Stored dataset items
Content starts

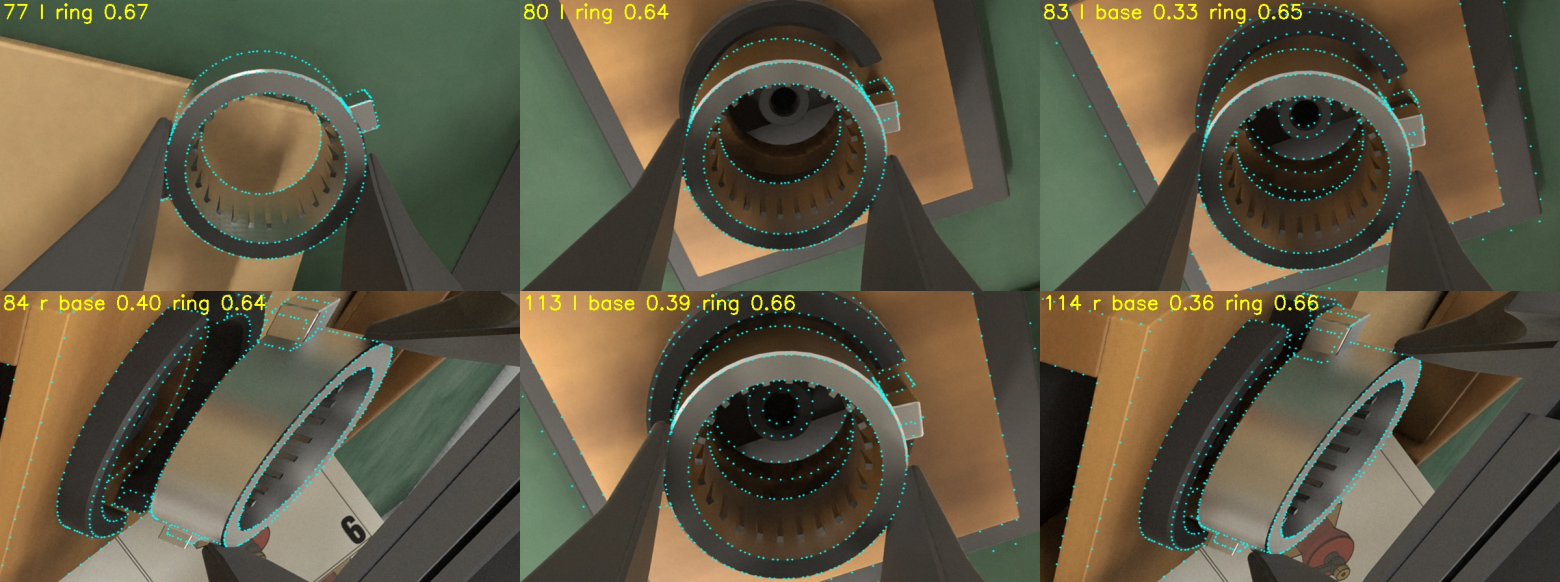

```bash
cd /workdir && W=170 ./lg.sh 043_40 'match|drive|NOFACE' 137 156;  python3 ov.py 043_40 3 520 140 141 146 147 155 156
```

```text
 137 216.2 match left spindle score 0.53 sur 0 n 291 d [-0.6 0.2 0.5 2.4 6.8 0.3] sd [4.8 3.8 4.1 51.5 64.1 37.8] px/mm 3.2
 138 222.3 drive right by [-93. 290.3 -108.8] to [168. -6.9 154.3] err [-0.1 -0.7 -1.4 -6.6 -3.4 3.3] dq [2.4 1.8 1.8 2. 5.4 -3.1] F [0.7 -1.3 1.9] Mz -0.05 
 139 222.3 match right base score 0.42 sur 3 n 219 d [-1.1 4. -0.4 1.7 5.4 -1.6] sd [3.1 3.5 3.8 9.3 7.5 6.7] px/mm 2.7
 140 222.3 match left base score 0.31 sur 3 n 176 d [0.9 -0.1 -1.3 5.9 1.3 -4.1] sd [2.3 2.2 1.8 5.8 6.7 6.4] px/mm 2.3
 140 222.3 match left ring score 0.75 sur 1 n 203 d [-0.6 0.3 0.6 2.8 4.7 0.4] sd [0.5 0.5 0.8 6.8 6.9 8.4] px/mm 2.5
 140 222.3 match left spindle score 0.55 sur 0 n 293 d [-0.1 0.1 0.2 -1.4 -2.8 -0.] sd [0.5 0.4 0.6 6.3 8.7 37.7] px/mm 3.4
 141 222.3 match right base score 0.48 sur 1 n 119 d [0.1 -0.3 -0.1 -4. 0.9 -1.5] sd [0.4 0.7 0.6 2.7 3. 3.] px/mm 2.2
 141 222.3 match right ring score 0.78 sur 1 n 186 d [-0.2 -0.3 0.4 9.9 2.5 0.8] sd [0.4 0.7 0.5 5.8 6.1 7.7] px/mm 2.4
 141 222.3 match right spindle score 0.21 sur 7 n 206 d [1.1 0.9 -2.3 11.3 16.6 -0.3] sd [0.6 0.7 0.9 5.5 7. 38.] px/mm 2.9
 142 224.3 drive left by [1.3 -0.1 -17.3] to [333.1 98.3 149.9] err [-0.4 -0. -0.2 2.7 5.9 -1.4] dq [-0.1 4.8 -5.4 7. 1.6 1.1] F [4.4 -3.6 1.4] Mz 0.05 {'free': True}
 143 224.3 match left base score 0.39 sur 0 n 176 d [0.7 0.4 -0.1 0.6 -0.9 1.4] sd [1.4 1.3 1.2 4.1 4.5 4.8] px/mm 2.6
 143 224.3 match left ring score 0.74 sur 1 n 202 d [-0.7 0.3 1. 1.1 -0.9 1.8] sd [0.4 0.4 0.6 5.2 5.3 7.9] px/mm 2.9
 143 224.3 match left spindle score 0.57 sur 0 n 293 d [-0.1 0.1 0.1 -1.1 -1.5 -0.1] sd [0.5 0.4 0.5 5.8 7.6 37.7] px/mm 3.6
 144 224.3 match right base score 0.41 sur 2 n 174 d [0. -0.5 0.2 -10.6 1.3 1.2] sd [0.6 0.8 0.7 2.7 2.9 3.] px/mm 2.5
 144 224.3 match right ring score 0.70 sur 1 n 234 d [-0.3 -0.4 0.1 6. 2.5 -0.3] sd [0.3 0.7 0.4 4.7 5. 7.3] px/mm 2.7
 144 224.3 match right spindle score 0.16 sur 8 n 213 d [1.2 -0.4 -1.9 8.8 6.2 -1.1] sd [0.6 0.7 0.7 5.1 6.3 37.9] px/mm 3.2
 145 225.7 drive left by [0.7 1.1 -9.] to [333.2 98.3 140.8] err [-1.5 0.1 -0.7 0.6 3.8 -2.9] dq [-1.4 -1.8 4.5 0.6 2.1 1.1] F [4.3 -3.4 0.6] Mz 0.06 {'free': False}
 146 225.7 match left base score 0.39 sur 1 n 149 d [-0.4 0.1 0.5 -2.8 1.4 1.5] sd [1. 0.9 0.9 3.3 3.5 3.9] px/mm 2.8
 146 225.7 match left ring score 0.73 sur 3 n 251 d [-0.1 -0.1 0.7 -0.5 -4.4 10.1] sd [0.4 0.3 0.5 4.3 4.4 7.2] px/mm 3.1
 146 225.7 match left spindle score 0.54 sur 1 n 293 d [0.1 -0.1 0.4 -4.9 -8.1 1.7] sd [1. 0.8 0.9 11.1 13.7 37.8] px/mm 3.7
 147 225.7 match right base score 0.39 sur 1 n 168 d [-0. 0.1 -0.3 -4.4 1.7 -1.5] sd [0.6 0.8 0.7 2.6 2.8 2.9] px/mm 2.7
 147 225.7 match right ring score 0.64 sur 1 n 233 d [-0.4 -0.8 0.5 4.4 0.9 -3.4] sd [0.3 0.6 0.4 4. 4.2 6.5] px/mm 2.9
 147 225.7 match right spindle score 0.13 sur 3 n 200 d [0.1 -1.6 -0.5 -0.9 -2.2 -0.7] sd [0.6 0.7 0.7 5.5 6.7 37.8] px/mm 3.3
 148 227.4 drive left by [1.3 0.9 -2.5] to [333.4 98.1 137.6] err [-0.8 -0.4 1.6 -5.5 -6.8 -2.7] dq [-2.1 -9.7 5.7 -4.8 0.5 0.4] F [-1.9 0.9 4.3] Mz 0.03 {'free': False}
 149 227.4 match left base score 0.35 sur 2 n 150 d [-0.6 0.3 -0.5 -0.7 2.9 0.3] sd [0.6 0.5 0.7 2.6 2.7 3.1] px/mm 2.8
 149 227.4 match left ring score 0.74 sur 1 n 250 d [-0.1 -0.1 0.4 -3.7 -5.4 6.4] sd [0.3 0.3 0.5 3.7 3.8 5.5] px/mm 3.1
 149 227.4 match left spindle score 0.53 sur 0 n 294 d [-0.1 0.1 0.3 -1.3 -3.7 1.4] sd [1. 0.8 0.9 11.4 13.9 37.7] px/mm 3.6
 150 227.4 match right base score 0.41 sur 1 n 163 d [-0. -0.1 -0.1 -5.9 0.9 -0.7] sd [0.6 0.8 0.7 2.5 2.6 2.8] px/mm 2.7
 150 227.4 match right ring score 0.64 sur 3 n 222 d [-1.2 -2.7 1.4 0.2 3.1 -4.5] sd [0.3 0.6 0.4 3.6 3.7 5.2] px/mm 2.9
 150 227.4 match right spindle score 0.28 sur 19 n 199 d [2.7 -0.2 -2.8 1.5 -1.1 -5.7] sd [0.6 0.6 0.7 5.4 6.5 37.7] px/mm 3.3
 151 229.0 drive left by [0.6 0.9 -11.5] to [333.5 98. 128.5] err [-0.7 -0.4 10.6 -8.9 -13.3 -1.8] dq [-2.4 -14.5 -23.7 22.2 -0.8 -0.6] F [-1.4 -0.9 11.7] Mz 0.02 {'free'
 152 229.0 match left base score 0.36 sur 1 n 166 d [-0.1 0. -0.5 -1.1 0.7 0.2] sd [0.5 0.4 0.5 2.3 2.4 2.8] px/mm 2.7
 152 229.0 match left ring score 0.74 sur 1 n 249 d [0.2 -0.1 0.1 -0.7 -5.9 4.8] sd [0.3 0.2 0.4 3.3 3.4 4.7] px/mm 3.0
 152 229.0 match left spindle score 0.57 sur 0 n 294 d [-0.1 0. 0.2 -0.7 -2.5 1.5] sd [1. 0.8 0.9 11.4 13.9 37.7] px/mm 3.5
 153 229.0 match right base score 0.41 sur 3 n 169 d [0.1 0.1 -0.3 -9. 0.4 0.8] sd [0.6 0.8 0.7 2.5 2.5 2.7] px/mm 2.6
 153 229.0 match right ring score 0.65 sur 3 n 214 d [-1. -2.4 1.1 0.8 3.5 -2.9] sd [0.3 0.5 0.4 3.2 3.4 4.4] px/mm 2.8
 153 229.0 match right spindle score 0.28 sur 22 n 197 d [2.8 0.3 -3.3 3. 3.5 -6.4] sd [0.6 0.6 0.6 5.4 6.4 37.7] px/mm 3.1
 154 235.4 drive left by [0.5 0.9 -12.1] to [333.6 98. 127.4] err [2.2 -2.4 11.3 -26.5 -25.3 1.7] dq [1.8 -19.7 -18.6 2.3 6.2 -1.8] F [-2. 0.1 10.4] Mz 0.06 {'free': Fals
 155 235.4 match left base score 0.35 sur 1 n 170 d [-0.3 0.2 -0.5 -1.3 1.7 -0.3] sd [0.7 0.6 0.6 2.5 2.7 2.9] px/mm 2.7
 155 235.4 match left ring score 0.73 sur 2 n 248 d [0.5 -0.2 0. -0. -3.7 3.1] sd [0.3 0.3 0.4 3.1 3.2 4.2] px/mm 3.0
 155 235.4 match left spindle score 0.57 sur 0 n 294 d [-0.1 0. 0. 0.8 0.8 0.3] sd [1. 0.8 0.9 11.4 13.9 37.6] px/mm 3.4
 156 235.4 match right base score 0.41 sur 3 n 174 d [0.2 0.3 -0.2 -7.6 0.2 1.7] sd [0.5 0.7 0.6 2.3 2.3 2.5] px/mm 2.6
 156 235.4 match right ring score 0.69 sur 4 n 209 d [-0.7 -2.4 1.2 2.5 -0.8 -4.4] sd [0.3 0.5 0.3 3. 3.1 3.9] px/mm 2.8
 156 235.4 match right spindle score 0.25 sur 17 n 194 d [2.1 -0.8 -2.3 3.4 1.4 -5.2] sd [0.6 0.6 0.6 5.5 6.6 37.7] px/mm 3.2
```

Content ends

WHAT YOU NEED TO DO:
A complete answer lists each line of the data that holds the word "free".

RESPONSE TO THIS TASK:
 142 224.3 drive left by [1.3 -0.1 -17.3] to [333.1 98.3 149.9] err [-0.4 -0. -0.2 2.7 5.9 -1.4] dq [-0.1 4.8 -5.4 7. 1.6 1.1] F [4.4 -3.6 1.4] Mz 0.05 {'free': True}
 145 225.7 drive left by [0.7 1.1 -9.] to [333.2 98.3 140.8] err [-1.5 0.1 -0.7 0.6 3.8 -2.9] dq [-1.4 -1.8 4.5 0.6 2.1 1.1] F [4.3 -3.4 0.6] Mz 0.06 {'free': False}
 148 227.4 drive left by [1.3 0.9 -2.5] to [333.4 98.1 137.6] err [-0.8 -0.4 1.6 -5.5 -6.8 -2.7] dq [-2.1 -9.7 5.7 -4.8 0.5 0.4] F [-1.9 0.9 4.3] Mz 0.03 {'free': False}
 151 229.0 drive left by [0.6 0.9 -11.5] to [333.5 98. 128.5] err [-0.7 -0.4 10.6 -8.9 -13.3 -1.8] dq [-2.4 -14.5 -23.7 22.2 -0.8 -0.6] F [-1.4 -0.9 11.7] Mz 0.02 {'free'
 154 235.4 drive left by [0.5 0.9 -12.1] to [333.6 98. 127.4] err [2.2 -2.4 11.3 -26.5 -25.3 1.7] dq [1.8 -19.7 -18.6 2.3 6.2 -1.8] F [-2. 0.1 10.4] Mz 0.06 {'free': Fals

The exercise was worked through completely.